This year we were commissioned by The Architect's Journal to document each of the 6 nominees for 2015's Stirling Prize. We visited Lanarkshire to see the new Maggie's Centre by Reiach and Hall Architects.
From the RIBA...
This new Maggie’s Centre is on the old Airdrie House estate, which was enclosed by a belt of lime trees, some of which still survive. So far so good. The old house was demolished in the ‘60s to be replaced by Monklands District Hospital in the ‘70s. It’s not a looker. Nor, it be honest, is the housing that abuts it. Airdie cannot afford architectural refinement, or so the thinking went until Reiach and Hall came along.
Children of the ‘60s themselves, these are architects who know whereof they speak. They have designed hospitals aplenty and won awards for them, in particular New Stobhill in Glasgow (mid-listed for the RIBA Stirling Prize in 2010) and even more relevantly the Beatson Institute for Cancer Research, also in Glasgow, in 2009. If anyone can, they can begin to build the bridge between the impersonality of cancer-care in big hospitals and the niche architecture, the womb-like approach of most Maggie’s Centres that coddle the cancer-sufferer without maybe giving them the tools to go back into the world and carry on fighting. This open and uplifting place does that, because it is more like a house we might aspire to own.
So the architects were ideal candidates to solve the problem: how to make something that is of the world and yet gives shelter from it, that turns its back but does not close its eyes. The answer is in a new surrounding perforate wall of hand-made Danish brick that recaptures some sense of paradise – which means literally walled enclosure – offering a degree of separation from the nearby hospital grounds. Stand on the rear terrace and you can see the houses opposite, walk down the steps into the courtyard and they and the rest of the worlds are hidden.

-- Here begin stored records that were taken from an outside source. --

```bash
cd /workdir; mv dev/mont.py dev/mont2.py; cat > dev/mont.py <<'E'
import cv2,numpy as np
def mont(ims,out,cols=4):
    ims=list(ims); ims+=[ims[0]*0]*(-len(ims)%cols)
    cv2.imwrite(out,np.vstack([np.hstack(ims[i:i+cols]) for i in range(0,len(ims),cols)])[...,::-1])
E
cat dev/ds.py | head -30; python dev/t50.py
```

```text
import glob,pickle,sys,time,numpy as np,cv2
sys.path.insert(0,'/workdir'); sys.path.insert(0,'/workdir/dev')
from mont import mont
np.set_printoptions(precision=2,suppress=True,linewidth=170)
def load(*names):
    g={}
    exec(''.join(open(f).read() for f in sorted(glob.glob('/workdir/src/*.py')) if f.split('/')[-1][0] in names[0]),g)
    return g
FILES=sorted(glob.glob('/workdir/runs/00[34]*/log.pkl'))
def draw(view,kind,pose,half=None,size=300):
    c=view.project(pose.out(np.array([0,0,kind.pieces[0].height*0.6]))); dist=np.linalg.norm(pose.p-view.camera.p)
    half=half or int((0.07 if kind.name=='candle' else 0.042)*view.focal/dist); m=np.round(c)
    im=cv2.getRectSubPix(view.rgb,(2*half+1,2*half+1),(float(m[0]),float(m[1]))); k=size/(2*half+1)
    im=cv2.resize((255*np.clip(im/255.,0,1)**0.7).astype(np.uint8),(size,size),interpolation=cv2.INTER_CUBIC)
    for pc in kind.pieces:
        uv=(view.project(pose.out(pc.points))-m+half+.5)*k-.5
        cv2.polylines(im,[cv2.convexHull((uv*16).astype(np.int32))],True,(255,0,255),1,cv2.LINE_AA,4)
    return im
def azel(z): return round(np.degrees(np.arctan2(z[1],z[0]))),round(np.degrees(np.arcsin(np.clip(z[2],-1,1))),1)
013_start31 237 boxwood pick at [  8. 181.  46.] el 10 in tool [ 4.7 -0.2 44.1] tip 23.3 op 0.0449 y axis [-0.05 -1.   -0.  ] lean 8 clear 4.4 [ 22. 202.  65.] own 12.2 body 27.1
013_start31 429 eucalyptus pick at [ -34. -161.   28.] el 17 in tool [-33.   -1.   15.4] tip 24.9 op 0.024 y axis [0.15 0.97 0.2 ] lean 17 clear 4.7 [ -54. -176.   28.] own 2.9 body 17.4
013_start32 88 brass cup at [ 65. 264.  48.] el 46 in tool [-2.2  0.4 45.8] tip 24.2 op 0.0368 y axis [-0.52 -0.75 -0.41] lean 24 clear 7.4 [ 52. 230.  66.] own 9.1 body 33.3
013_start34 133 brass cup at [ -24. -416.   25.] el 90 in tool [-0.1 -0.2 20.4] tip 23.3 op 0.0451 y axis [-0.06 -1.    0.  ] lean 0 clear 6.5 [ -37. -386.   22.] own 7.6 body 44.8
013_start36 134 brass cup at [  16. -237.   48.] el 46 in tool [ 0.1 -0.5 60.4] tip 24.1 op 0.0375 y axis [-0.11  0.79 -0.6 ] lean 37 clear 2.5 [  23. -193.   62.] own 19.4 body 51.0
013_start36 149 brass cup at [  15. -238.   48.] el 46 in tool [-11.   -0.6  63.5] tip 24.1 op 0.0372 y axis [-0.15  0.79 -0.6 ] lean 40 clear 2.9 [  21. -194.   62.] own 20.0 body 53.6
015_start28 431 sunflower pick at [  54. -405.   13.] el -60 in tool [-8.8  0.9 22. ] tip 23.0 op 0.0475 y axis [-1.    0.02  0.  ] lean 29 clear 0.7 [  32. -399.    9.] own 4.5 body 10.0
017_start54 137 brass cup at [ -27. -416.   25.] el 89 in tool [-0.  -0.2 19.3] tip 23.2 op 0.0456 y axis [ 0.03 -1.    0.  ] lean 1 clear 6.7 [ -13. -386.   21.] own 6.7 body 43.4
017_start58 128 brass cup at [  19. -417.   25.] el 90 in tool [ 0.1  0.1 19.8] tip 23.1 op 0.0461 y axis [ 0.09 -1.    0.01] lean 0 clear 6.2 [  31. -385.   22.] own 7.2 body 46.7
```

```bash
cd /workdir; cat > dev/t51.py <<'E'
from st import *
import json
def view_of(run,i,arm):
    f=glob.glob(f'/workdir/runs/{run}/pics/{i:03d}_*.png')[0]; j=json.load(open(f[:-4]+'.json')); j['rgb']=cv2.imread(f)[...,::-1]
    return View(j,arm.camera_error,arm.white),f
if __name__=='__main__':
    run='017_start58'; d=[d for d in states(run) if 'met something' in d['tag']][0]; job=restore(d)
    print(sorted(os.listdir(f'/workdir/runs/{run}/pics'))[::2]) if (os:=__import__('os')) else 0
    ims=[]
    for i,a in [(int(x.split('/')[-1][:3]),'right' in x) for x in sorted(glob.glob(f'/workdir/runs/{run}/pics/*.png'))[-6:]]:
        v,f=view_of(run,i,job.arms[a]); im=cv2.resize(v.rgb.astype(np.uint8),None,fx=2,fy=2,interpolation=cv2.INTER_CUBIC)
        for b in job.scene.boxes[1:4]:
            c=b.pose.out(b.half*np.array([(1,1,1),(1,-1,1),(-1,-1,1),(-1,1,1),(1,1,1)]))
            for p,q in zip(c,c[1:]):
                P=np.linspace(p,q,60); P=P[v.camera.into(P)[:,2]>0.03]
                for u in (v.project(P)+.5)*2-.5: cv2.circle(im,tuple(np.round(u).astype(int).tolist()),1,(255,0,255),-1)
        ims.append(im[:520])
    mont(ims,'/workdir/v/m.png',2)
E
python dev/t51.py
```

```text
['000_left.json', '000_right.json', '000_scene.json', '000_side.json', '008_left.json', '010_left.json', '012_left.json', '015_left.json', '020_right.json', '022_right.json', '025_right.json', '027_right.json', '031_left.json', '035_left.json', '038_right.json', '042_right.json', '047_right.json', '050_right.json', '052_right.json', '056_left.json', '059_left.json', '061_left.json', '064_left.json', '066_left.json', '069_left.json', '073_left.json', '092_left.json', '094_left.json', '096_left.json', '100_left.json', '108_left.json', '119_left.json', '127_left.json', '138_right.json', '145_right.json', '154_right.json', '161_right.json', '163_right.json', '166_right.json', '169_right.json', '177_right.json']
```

From the outside the wall conceals a modest, low building that gathers a sequence of domestic-scaled spaces. Thus it affords a kind of passive security without blanking out the well-meaning passer-by. Visitors enter a quiet arrival court, defined by the low brick walls and two lime trees. At once, a sense of dignity and calm is encountered. A linear rill, a spring, animates the space with the sound of running water. The house is as much a modest church with a nave for the more public functions (meeting, greeting and the hearth – the Maggie’s table around which tea and mutual support are shared). Two unroofed courts catch sunlight, creating sheltered “sitooteries” (a Scots gazebo) and reflecting back the warm light via perforated copper panels. Then there are discreet ‘chapels’ off the side-aisles: four walls and a door for more private moments, differently scaled from loos where one can contemplate to a big dividable room capable of accommodating big groups – men, stubborn working-class men who find it hard to talk about or even admit to their problem are a major target here and it seems to be working.
This is a truly memorable addition to a noble tradition of specialist health buildings.